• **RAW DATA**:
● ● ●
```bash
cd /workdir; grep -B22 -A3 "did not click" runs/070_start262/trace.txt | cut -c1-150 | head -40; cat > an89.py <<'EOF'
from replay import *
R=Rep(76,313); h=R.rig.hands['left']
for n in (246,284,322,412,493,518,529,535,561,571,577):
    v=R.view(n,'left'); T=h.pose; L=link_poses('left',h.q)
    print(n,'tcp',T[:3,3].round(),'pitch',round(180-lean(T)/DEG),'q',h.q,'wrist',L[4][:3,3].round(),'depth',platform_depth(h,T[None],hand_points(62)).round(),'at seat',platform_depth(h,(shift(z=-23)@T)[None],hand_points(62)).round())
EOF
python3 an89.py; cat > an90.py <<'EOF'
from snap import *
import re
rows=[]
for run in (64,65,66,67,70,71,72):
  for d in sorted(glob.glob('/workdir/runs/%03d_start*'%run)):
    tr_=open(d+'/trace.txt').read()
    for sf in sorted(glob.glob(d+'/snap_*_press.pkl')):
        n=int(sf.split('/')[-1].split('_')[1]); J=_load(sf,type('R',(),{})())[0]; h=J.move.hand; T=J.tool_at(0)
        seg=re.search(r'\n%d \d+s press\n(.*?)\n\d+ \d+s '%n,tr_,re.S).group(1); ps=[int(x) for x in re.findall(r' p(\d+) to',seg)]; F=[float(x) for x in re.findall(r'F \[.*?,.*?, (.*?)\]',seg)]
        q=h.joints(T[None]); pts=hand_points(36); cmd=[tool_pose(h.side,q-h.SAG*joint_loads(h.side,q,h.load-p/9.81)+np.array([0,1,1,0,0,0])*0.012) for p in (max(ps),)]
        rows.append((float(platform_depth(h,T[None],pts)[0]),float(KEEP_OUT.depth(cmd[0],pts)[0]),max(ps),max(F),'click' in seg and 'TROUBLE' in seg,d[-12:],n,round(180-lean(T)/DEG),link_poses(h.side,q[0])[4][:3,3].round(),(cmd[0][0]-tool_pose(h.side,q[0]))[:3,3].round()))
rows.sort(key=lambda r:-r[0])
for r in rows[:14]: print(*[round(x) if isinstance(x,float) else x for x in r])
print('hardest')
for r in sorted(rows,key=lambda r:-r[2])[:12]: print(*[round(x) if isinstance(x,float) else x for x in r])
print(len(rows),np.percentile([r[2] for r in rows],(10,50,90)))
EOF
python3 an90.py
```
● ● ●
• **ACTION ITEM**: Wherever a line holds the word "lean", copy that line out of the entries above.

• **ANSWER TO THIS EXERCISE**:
    print(n,'tcp',T[:3,3].round(),'pitch',round(180-lean(T)/DEG),'q',h.q,'wrist',L[4][:3,3].round(),'depth',platform_depth(h,T[None],hand_points(62)).round(),'at seat',platform_depth(h,(shift(z=-23)@T)[None],hand_points(62)).round())
        rows.append((float(platform_depth(h,T[None],pts)[0]),float(KEEP_OUT.depth(cmd[0],pts)[0]),max(ps),max(F),'click' in seg and 'TROUBLE' in seg,d[-12:],n,round(180-lean(T)/DEG),link_poses(h.side,q[0])[4][:3,3].round(),(cmd[0][0]-tool_pose(h.side,q[0]))[:3,3].round()))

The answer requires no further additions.